1846 Led by religious leader Brigham Young, the first Mormons begin a long westward exodus from Nauvoo, Il., to Utah.
1863 P.T. Barnum’s star midgets, Tom Thumb and Lavinia Warren, are married.
1879 The electric arc light was used for the first time.
1897 “The New York Times” began printing “All the news that’s fit to print” on their front page.
1915 President Wilson blasts the British for using the U.S. flag on merchant ships to deceive the Germans.
1933 The singing telegram was introduced by the Postal Telegraph Company of New York City.
1941 Mail Route was created between Washington D.C., and Harrisonburg, Virginia, and the mail for this route was carried on buses which were built with facilities on board for sorting, handling, and dispatch of mail.
1955 Bell Aircraft displays a fixed-wing vertical takeoff plane.
1960 Adolph Coors, the beer brewer, is kidnapped in Golden, Colo.
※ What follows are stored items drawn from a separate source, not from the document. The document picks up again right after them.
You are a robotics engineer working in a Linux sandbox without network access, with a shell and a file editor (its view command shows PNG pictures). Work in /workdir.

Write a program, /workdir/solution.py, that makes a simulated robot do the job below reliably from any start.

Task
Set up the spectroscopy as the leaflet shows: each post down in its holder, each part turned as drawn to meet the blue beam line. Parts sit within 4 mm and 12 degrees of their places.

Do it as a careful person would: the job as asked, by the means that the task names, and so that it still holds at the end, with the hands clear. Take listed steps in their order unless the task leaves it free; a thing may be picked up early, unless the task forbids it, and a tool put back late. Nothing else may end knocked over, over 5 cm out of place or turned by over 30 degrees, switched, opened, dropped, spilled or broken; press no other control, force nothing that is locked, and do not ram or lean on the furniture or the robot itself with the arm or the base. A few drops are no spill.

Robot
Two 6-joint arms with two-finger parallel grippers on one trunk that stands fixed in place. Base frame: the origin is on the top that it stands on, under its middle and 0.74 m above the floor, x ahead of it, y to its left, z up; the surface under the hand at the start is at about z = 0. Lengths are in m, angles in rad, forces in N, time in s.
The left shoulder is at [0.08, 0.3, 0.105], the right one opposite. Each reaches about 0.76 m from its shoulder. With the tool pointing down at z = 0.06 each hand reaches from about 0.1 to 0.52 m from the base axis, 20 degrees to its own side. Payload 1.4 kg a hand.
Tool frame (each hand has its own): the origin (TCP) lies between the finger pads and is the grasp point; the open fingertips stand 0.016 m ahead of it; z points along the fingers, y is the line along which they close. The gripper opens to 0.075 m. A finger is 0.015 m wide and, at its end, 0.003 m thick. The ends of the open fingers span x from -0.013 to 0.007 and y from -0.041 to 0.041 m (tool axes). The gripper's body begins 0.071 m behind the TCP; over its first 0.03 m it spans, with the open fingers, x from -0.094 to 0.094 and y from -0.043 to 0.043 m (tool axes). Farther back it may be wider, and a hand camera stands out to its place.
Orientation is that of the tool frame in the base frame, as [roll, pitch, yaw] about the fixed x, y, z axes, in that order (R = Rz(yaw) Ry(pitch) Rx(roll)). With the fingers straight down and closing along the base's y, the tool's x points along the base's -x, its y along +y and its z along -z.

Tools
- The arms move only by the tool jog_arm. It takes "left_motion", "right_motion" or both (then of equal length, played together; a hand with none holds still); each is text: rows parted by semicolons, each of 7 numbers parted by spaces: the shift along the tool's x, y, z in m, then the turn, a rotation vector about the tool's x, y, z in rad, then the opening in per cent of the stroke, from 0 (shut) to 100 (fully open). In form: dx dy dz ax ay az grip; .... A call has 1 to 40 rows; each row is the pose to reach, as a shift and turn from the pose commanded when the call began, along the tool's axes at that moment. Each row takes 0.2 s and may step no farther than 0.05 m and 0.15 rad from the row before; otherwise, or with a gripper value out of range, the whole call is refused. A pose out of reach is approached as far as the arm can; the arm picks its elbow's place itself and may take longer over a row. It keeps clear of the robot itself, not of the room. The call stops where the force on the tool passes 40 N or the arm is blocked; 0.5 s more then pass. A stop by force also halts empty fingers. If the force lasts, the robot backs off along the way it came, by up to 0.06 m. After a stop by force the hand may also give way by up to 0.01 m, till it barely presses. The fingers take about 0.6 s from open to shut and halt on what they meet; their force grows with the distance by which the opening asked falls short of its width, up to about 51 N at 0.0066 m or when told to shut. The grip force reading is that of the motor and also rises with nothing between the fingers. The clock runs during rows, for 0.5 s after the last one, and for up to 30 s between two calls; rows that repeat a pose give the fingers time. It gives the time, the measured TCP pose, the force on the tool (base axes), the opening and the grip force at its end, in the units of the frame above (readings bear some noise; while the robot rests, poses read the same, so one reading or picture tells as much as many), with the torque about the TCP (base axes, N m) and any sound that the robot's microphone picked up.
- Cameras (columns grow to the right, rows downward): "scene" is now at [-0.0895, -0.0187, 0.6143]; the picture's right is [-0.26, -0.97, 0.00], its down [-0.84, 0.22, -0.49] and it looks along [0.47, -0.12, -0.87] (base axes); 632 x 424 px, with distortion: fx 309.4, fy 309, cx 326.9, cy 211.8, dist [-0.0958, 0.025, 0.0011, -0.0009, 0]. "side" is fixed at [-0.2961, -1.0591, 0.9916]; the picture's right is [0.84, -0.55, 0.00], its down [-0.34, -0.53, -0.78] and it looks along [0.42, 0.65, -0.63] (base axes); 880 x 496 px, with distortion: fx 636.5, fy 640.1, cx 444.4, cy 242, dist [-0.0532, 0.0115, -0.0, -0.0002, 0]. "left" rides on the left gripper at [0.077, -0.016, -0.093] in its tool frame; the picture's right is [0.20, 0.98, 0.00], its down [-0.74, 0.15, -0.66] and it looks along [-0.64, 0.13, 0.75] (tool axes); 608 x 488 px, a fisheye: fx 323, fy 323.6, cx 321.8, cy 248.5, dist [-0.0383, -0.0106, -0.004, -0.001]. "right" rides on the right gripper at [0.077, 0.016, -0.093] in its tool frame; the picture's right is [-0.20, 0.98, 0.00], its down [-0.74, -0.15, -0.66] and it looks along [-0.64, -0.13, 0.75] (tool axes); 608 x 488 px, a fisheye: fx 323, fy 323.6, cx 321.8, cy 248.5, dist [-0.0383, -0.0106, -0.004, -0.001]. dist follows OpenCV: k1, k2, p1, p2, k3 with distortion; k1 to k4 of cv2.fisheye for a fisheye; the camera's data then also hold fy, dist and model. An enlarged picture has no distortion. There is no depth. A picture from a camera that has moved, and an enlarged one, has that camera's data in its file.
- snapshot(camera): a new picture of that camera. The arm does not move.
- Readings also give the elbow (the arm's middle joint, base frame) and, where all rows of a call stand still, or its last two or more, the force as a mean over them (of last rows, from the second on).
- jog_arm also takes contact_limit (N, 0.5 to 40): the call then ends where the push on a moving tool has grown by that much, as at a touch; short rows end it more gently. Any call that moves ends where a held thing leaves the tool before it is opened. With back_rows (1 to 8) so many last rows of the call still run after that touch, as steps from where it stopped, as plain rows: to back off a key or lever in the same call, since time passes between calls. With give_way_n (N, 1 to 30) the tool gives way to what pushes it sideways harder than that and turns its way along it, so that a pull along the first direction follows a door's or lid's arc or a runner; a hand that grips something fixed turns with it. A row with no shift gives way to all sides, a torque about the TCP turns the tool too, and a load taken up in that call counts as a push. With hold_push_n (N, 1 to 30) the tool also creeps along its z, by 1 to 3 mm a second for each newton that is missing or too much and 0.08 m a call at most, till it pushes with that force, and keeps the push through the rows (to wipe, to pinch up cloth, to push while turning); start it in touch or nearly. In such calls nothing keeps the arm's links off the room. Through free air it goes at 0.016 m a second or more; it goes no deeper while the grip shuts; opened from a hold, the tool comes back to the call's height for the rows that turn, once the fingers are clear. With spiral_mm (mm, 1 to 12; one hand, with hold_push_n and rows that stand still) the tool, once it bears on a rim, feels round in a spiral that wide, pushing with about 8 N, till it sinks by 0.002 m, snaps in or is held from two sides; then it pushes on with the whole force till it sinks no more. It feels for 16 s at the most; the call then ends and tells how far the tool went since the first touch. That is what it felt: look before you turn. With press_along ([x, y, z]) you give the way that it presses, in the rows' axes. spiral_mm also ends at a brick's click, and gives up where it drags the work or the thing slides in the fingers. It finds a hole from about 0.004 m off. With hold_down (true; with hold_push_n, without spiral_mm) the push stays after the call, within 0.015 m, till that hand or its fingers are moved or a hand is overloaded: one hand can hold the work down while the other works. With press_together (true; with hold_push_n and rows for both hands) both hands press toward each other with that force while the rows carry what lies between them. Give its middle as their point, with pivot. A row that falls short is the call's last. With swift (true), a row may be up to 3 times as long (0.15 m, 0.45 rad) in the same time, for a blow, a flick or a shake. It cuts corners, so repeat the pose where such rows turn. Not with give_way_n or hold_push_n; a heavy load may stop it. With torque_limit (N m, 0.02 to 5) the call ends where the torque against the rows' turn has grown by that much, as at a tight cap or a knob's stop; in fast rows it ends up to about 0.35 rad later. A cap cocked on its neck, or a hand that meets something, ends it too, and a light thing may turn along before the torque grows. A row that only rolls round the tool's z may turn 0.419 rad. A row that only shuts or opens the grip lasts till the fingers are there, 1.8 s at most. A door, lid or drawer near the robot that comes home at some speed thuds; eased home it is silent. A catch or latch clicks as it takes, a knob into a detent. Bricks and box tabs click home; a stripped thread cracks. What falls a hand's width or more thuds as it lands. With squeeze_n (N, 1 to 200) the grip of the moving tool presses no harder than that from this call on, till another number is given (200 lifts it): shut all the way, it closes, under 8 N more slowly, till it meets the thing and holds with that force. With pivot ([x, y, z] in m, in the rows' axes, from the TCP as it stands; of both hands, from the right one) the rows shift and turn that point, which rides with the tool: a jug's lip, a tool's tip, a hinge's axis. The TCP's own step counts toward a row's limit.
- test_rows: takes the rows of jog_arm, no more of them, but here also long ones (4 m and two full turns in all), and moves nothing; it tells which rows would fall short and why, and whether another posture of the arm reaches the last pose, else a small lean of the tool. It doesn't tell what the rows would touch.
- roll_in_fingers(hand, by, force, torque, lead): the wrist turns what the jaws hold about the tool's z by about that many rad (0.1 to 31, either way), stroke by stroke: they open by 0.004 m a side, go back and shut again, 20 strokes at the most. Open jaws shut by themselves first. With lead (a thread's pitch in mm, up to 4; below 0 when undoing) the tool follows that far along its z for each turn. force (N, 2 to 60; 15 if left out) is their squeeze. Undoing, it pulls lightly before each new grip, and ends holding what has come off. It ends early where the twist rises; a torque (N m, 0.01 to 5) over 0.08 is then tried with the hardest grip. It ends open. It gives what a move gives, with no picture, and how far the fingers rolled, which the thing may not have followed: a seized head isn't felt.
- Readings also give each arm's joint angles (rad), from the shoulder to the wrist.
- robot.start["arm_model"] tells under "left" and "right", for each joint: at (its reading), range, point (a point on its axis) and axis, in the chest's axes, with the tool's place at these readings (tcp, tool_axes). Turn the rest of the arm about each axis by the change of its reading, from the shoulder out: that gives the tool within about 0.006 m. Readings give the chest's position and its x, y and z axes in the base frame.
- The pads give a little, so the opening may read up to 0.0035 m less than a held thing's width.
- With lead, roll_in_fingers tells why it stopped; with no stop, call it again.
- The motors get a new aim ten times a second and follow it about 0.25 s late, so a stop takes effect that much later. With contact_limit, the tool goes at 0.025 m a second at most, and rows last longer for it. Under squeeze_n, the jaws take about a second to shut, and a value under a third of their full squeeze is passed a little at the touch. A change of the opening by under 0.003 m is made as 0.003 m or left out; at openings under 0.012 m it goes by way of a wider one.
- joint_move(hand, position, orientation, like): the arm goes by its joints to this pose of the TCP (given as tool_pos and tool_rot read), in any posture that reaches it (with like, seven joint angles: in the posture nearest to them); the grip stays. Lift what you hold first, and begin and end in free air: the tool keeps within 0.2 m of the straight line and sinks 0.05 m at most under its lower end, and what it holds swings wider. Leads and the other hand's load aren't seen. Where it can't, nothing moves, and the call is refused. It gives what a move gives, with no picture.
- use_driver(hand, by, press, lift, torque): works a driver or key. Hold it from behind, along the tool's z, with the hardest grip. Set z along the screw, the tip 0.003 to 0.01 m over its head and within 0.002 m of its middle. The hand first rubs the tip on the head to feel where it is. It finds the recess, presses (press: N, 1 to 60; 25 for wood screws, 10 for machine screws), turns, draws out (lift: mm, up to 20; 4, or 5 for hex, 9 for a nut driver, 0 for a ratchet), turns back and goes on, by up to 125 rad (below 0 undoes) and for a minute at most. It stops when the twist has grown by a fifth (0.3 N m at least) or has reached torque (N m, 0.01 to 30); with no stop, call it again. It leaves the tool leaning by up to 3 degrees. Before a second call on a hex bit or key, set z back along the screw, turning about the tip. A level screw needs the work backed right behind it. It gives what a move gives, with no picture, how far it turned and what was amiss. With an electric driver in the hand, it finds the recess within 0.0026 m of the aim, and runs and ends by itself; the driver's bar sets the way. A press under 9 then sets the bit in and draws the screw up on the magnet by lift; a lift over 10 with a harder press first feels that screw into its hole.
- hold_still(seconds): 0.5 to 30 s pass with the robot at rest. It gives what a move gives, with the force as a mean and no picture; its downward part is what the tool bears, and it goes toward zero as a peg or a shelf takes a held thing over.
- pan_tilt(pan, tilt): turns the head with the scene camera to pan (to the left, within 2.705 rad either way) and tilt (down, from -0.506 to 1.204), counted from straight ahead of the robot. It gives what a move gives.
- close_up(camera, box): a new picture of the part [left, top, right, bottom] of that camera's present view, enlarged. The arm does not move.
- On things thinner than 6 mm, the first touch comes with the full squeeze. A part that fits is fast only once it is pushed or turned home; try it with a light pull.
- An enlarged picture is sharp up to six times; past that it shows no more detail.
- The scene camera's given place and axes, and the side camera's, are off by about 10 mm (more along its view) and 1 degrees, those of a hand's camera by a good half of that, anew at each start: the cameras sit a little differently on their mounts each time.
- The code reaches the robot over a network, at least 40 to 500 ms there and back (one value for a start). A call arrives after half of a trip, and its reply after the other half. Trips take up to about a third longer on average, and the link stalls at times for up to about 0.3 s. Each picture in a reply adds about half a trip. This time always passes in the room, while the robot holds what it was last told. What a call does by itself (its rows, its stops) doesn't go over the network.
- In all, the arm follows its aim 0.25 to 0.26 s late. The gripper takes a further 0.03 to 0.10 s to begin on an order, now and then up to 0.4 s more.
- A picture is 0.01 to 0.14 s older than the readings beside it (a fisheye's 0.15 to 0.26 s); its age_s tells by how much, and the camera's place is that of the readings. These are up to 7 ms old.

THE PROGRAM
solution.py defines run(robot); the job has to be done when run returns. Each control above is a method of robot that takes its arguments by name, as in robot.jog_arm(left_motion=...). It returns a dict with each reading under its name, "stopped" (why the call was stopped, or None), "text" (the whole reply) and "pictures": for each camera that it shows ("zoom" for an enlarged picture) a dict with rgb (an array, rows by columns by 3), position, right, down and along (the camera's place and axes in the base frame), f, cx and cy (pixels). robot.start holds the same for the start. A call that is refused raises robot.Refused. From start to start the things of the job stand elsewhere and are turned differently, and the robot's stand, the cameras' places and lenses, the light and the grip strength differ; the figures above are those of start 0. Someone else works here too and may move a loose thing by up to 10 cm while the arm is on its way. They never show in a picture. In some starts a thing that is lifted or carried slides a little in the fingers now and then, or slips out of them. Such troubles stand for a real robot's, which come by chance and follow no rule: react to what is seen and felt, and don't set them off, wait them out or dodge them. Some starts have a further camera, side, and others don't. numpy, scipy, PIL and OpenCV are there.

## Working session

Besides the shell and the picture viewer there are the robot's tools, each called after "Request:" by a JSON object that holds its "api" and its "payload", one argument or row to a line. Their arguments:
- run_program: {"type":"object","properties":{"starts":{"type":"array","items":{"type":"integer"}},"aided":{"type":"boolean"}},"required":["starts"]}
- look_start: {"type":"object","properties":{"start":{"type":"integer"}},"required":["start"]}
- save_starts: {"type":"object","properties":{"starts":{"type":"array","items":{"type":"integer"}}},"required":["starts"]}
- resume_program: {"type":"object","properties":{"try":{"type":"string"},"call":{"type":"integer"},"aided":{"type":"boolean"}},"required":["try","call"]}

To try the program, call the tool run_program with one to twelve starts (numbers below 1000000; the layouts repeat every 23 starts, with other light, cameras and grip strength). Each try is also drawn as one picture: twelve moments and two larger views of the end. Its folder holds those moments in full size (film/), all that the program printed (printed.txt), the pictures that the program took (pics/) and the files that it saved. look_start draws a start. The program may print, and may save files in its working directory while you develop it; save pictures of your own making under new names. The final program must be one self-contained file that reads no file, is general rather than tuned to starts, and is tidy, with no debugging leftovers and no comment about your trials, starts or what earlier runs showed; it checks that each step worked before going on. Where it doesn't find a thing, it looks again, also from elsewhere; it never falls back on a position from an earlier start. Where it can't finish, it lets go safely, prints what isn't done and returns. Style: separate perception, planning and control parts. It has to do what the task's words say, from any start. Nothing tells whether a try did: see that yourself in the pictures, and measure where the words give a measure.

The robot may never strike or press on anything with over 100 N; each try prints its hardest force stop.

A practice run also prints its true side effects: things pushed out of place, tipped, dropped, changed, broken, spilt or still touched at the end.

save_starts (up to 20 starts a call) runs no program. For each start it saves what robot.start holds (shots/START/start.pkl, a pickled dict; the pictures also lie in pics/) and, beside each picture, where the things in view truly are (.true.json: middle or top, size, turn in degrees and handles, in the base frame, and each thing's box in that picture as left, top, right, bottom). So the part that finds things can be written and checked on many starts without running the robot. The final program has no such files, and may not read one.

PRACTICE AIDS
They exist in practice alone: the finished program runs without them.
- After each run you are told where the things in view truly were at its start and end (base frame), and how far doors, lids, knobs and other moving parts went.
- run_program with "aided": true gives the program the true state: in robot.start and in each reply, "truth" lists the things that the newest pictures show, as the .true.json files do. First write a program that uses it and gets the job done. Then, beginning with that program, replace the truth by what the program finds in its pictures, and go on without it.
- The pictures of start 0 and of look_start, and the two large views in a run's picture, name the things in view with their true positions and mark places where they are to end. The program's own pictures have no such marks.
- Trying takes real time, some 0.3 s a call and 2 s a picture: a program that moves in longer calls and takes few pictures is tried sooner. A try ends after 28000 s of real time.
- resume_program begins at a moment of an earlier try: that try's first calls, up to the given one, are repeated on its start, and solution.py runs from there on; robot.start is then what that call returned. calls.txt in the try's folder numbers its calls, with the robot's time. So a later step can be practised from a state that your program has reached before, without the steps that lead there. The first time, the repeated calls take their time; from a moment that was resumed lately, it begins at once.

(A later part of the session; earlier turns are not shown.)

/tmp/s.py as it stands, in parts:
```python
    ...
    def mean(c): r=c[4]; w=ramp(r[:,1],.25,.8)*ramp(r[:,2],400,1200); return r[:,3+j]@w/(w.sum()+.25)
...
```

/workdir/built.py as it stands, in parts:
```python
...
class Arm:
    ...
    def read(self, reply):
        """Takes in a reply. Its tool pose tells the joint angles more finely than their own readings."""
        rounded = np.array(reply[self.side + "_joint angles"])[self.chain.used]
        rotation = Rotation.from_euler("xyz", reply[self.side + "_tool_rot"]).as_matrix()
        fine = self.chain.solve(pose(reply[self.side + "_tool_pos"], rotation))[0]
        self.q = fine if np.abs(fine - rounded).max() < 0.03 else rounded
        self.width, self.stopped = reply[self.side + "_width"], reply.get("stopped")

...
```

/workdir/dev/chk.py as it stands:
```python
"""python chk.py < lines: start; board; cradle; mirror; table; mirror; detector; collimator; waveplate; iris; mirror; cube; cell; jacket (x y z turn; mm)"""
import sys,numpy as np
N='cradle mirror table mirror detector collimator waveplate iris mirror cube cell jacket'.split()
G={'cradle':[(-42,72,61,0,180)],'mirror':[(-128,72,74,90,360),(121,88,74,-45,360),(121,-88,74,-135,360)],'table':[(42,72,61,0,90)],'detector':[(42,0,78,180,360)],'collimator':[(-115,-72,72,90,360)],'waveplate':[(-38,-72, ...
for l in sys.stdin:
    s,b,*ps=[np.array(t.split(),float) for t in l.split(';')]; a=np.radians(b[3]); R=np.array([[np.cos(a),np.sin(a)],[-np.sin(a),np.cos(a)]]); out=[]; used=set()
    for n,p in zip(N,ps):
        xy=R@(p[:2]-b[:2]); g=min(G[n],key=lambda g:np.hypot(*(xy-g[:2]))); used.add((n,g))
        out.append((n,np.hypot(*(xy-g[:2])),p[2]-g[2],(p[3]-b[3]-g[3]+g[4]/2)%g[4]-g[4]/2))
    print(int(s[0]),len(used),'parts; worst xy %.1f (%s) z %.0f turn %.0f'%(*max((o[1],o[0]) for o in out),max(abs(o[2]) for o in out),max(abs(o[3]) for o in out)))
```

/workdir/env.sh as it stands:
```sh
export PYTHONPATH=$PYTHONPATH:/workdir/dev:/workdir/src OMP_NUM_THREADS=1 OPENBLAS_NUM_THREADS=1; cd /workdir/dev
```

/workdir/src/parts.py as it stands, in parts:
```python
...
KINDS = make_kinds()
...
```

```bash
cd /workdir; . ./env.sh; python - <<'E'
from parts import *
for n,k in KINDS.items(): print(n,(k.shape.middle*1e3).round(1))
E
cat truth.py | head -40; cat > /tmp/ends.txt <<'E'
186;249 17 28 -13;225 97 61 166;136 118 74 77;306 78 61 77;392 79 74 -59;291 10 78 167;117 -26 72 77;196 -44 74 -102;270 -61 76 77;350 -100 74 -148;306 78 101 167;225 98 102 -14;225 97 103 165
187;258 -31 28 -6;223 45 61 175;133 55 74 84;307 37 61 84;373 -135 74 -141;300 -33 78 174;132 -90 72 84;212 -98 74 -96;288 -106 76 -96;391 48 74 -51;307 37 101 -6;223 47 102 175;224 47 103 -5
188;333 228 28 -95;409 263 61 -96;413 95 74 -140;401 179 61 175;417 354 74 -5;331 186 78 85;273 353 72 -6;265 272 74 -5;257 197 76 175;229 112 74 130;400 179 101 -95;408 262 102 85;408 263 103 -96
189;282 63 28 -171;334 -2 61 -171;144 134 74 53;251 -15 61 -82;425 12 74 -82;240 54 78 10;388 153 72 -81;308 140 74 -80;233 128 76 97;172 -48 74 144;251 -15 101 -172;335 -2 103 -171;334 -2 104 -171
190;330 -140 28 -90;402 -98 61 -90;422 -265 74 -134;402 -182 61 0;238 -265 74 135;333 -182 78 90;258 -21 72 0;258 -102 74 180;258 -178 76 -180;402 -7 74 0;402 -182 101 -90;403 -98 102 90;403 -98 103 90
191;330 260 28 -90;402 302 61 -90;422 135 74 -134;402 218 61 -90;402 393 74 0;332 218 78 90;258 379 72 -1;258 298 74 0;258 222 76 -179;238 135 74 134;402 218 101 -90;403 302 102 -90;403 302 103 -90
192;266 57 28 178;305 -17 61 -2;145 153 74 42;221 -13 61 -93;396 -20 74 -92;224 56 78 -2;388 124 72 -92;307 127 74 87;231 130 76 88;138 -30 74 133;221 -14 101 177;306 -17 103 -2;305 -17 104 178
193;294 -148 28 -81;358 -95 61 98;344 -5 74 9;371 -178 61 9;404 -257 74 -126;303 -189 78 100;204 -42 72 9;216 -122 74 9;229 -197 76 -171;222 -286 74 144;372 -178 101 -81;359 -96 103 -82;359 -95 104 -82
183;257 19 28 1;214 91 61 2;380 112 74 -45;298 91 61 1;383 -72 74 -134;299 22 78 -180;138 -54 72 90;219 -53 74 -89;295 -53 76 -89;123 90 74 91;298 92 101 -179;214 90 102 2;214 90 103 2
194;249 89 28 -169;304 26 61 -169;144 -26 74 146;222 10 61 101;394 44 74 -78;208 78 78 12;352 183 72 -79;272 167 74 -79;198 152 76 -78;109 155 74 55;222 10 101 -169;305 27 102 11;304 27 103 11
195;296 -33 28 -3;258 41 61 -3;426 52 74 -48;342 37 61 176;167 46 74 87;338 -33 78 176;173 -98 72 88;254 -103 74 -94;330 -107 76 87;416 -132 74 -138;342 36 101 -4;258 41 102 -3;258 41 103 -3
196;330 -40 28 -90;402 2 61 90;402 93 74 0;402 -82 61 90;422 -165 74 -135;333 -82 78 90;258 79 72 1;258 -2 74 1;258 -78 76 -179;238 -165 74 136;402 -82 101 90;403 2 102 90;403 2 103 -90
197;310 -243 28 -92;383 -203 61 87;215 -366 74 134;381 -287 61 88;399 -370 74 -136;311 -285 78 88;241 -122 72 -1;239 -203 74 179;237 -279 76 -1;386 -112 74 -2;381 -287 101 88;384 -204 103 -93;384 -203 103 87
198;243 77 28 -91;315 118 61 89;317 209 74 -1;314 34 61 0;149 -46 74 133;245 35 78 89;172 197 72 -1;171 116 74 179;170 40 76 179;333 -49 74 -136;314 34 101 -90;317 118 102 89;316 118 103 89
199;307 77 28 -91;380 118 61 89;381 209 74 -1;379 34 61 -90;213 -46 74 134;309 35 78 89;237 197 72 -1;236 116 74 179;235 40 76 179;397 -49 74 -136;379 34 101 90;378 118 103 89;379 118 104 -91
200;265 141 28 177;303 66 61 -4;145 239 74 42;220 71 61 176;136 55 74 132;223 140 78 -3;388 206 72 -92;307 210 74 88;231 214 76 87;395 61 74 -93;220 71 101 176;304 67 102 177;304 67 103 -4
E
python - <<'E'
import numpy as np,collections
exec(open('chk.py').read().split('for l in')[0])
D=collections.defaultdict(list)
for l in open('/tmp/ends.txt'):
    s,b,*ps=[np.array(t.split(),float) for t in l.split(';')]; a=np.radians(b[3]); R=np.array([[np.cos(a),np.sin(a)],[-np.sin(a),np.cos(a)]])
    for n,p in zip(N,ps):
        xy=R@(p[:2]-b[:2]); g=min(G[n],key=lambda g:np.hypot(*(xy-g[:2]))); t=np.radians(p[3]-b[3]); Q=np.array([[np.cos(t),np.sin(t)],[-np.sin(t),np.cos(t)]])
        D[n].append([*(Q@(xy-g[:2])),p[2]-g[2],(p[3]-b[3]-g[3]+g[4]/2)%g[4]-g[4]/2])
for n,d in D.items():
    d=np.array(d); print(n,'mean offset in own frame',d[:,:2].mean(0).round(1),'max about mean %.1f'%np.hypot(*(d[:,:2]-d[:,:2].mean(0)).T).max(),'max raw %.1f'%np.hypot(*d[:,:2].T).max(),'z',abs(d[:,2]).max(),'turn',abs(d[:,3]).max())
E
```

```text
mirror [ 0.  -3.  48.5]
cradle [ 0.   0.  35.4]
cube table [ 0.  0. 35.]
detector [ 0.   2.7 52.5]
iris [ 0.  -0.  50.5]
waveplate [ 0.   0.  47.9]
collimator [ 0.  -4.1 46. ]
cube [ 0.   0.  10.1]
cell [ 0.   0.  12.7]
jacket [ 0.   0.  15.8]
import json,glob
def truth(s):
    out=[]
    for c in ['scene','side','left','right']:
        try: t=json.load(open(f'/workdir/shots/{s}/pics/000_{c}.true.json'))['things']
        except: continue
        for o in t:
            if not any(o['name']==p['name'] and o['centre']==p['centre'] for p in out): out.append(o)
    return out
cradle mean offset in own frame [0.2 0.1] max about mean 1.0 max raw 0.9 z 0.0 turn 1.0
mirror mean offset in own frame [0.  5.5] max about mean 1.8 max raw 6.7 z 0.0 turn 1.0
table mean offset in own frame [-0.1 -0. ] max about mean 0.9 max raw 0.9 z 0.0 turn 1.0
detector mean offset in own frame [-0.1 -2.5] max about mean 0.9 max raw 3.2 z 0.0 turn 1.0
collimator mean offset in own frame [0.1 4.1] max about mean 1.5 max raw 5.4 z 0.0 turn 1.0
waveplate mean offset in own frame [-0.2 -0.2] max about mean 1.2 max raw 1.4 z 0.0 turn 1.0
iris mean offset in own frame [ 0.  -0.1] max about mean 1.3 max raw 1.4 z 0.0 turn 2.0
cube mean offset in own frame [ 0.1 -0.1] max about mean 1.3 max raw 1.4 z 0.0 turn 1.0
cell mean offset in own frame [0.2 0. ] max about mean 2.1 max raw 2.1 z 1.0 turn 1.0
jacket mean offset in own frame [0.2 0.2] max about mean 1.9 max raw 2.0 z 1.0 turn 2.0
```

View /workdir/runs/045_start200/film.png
1960 Jack Paar, the host of The Tonight Show had walked off the set on this day, in protest of censorship. NBC had started taping the show, and had begun editing out any segment that it determined was inappropriate for “live” television. NBC had cut out a joke about a “water closet” (bathroom), and afterwards Paar was so upset that he left the set and did not return to work for a month.
1962 Francis Gary Powers, a U.S. spy captured by the Soviet Union, is released Powers was exchanged for captured Soviet spy, Rudolf Ivanovich Abel.
1966 Protester David Miller is convicted of burning his draft card.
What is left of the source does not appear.